Dr.松永ちょっと歌う。(うーん、ちょっとセンセイ音痴なような…by 筆者)
で、これ、みなさん大概、歌の勉強をするときって、よくヘッドフォンしてCD
とかレコードとか、誰かの音源を聴いて勉強しようってやりがちです。
ところがね、それやっちゃうとすごく便利な半面、悪いところがあります。
やっぱりこれ、譜面をちゃんと見ると、1番最初のオリジナルの音を勉強しやす
くなる。
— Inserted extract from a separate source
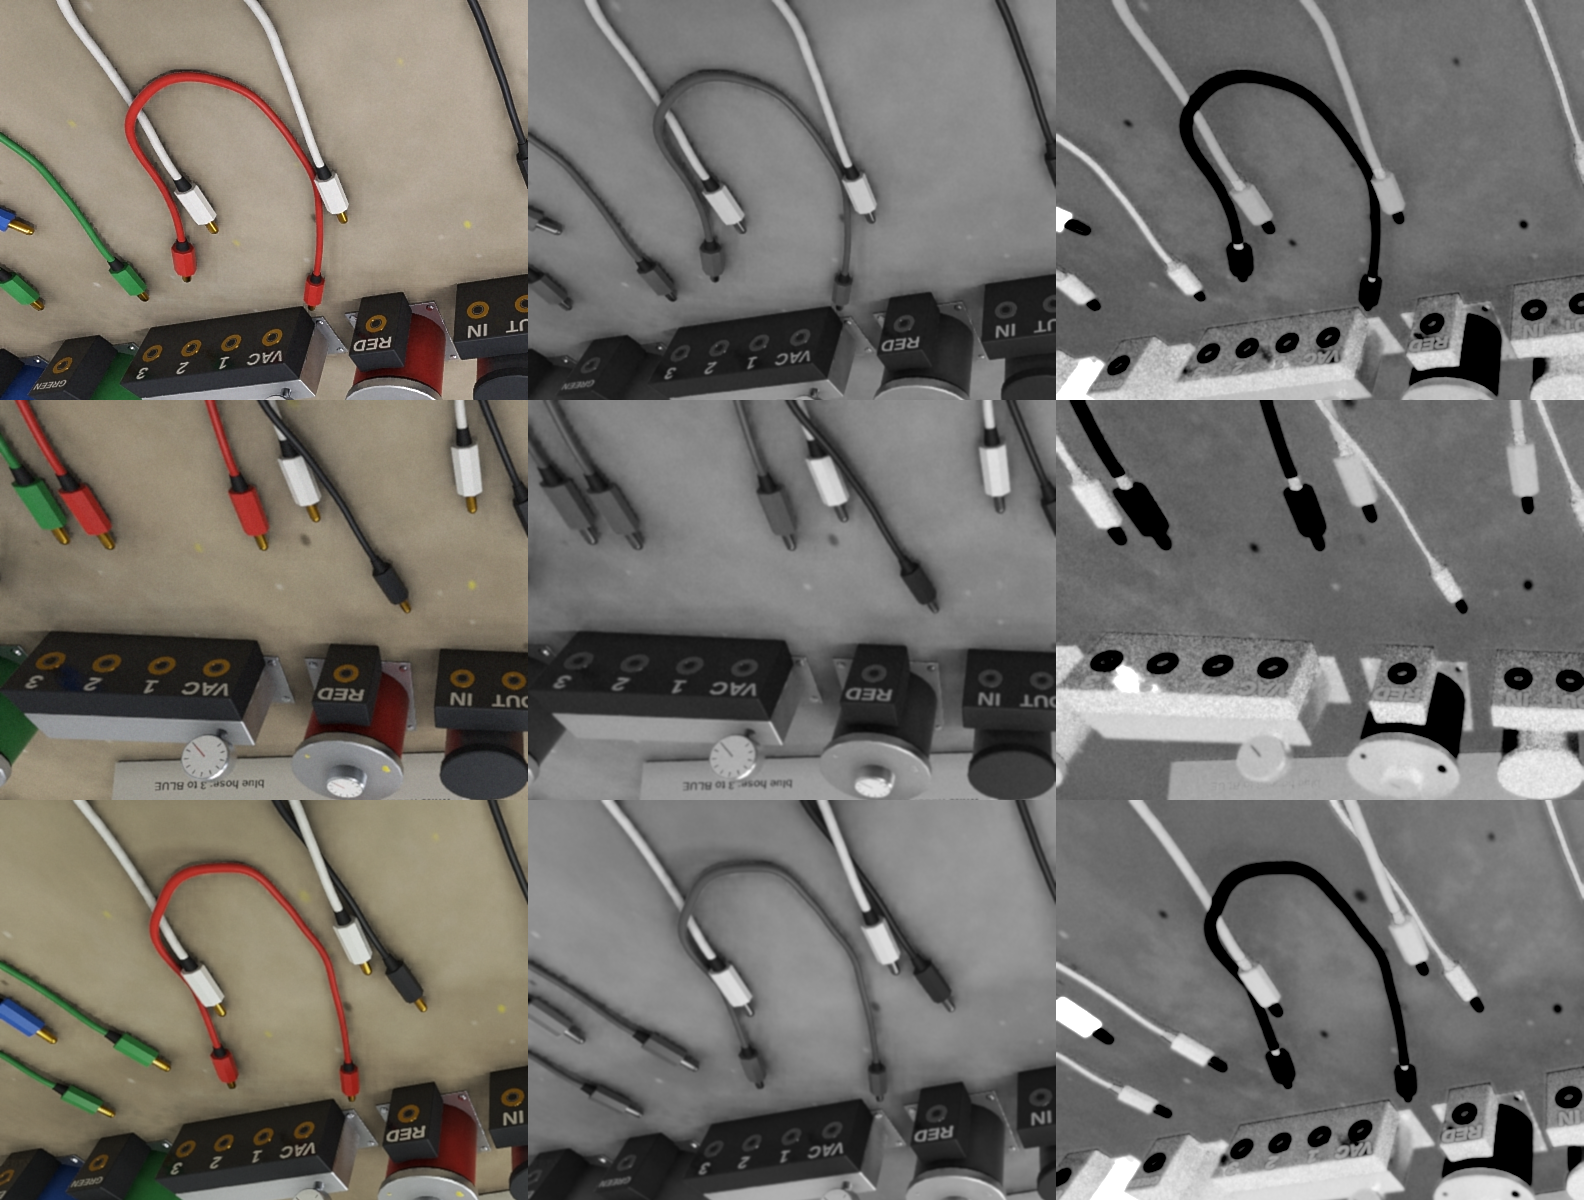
たとえば誰かが歌ってる歌を聴いてしまうと、これが譜面の音だとして
その歌い手はちょっとフェイクしたりズラしたりしながら歌ってたりすることあ
るわけなんですね。
そしたら、それ聴いて勉強したら、その歌い手の癖をそのままもらっちゃうこと
になります。
ですから、譜面を見て歌う勉強をすることで、たとえば森山良子さんがこの譜面
にはこう書いてるのに、実際は自分ではちょっと違うように歌っている、という
のにもし気づくことがあったとしたら、その違いがわかるのもこのオリジナルの
譜面をまず勉強すればこそわかることなんですね。
だからまずはオリジナルの譜面を見て勉強してほしいのと同時に、たとえばレコ
ード、CD、いろんなところでいろんな音源が飛び交っているんですけれども、
音源ってさ、その人が生で、なんの伴奏もなく、ストーンと謳ってるのなんてあ
んまり売ってないでしょ?
やっぱりそこにオケがついたり、いろんな効果音、エフェクターって機械を通し
た加工された音になってるものが作品、商品として売ってるわけです。
それを聴いちゃってると、実際はこんな音出そうと思っても出されへんのに、
歪んだ音(声)を聴いたら、それをそのままコピーしようとしてしまう。
人間の脳みそって実はよくできているようですごくシンプルで、もうなんでもか
んでも真似しようって機能も入ってたりするんですよ。
だからたとえば、「このひろーい」って書いてるのが、なんかのホワイトノイズ
で加工されて、シャーっと変にシャウトしてるような、声を枯らしたような声で
歌ってるが聴こえてきちゃったら、脳は知らないあいだにそれを覚えてしまうか
ら、「このひろーい」ってクリアに歌いたいのを、しゃがれた変な声で歌ってし
まうことになるんです。
そしたら知らないあいだに自分で自分の喉に力を入れて、それでだんだん喉がや
られていく、ということがあります。